I don't know why I started writing this. Maybe because.... Because it was about time I got it out of my system. Maybe because I'm just sick of watching relationships ruined in time over stupid shit. Maybe I'm just a fucked up sync head who saw The Time Travelers Wife tonight and can't get over the fact that the main character was named after one of my Brothers boys.... Henry. I didn't really realize that until i wrote it. See Henry in the movie can't have kids because they keep time jumping out of the womb.... The other was named William of course my brothers sons I mean. William and Henry.
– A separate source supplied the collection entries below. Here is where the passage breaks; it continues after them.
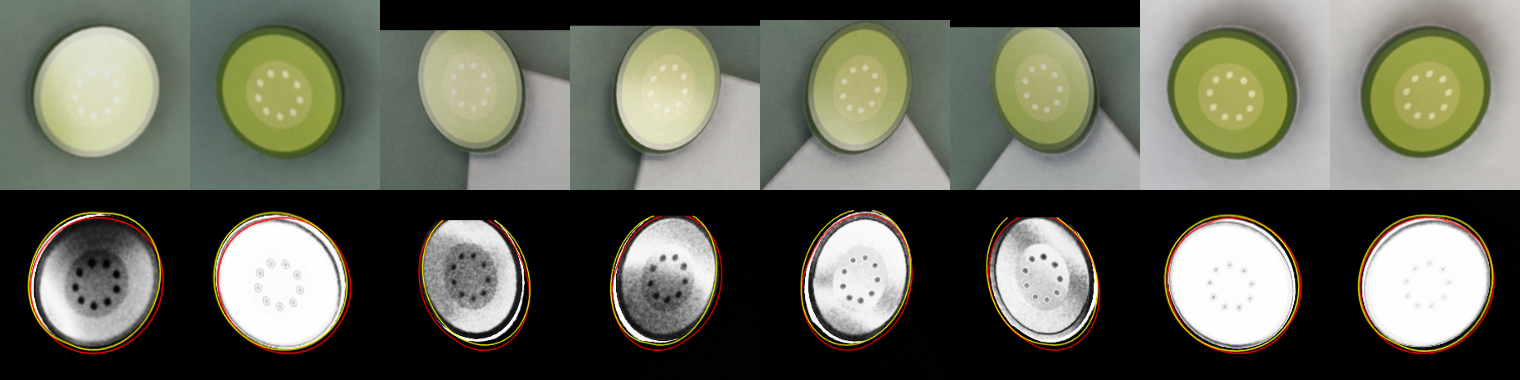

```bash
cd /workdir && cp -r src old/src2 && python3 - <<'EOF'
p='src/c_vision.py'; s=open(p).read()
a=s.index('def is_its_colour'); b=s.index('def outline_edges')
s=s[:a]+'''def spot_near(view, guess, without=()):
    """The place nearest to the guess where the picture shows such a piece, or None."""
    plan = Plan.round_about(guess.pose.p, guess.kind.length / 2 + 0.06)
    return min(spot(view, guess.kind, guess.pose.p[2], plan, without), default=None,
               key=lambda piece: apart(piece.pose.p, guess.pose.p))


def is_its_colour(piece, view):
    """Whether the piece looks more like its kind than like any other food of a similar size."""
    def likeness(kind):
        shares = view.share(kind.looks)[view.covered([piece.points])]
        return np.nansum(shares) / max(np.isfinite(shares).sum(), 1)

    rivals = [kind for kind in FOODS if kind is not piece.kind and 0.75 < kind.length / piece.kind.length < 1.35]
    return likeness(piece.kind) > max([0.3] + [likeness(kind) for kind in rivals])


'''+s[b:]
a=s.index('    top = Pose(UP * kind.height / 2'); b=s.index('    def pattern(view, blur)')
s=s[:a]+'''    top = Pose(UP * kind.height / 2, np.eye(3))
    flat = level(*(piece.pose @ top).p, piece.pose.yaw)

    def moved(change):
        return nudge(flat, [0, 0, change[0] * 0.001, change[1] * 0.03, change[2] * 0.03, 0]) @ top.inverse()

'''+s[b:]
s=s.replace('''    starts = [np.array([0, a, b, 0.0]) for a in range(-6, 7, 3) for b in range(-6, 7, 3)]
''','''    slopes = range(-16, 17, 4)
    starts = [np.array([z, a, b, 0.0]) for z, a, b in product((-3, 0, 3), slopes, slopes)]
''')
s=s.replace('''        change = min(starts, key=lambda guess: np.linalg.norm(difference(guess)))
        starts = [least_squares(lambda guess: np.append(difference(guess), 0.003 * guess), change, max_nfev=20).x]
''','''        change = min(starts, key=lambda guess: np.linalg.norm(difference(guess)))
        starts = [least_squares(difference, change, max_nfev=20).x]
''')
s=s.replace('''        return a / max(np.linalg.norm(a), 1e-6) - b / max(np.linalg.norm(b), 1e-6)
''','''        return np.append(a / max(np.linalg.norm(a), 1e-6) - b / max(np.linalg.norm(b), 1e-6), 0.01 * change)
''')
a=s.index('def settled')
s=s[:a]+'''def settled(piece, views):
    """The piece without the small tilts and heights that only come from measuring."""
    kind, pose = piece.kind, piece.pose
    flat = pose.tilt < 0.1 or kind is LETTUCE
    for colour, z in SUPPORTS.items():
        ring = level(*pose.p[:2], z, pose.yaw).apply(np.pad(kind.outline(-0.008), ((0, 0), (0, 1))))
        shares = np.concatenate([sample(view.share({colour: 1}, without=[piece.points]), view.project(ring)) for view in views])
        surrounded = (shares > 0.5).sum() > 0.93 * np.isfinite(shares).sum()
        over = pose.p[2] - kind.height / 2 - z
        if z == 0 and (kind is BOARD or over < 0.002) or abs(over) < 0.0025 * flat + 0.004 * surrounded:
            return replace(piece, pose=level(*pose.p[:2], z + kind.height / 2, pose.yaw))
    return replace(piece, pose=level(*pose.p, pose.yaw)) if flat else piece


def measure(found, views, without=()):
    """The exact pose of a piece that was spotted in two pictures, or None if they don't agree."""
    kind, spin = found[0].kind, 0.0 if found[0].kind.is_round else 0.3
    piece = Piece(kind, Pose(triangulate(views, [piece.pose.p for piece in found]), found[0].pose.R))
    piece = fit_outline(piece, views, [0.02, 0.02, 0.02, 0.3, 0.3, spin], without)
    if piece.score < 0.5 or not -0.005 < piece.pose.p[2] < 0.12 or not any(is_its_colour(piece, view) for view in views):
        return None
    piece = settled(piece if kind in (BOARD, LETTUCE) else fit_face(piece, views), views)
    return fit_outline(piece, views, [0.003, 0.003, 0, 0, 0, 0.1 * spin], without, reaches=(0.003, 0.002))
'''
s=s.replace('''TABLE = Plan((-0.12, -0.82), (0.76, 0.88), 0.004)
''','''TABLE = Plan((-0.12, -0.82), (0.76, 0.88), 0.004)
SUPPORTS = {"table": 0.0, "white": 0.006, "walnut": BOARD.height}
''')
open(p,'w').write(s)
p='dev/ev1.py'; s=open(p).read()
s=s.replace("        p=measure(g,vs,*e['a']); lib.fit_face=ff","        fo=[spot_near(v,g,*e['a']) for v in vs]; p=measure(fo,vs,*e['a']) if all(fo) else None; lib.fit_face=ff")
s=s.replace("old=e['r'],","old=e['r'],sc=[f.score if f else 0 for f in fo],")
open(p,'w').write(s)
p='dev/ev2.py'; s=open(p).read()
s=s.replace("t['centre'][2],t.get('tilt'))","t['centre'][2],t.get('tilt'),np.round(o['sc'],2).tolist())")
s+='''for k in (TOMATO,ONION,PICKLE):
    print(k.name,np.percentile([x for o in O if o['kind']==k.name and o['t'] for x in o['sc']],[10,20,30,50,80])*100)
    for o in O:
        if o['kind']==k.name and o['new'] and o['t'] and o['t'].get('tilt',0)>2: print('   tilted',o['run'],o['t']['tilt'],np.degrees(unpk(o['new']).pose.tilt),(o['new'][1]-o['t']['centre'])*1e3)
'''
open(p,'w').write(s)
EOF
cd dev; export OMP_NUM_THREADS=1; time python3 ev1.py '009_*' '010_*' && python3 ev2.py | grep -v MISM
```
He named them, he told me(sorry Kevin) that they looked like creatures, but he named them.
My Mom saw Avatar at the beginning of the year. And god forgive me I got angry because she found relevance in that movie too. That the twins become one. My brothers twins were one kid, decided to split, and then thought that maybe that wasn't such a good idea. The sack therefore didn't separate and then, after a Time, they died. The now rest in an urn, both their ashes together as one. Just like our blue star on the silver screen becoming one with his dead brother. And everytime I see his deformed legs I see what my Mom meant. I hear my brothers word... Creature.
How fucked up has sync made us. That we find pleasure in the numbers on license plates. That we find poetry beyond explanation in the headline of a newspaper. I live in a fantasy world do I. Well so what, I'm happier than you if you live without the poetry of meaning in your life. After all these broken and forgotten thoughts, everything I see makes me happy.
I can't remember in all my explorations of the unsolvable anything that has given me more insight. Reality as a singular noun makes absolutely no sense to me now.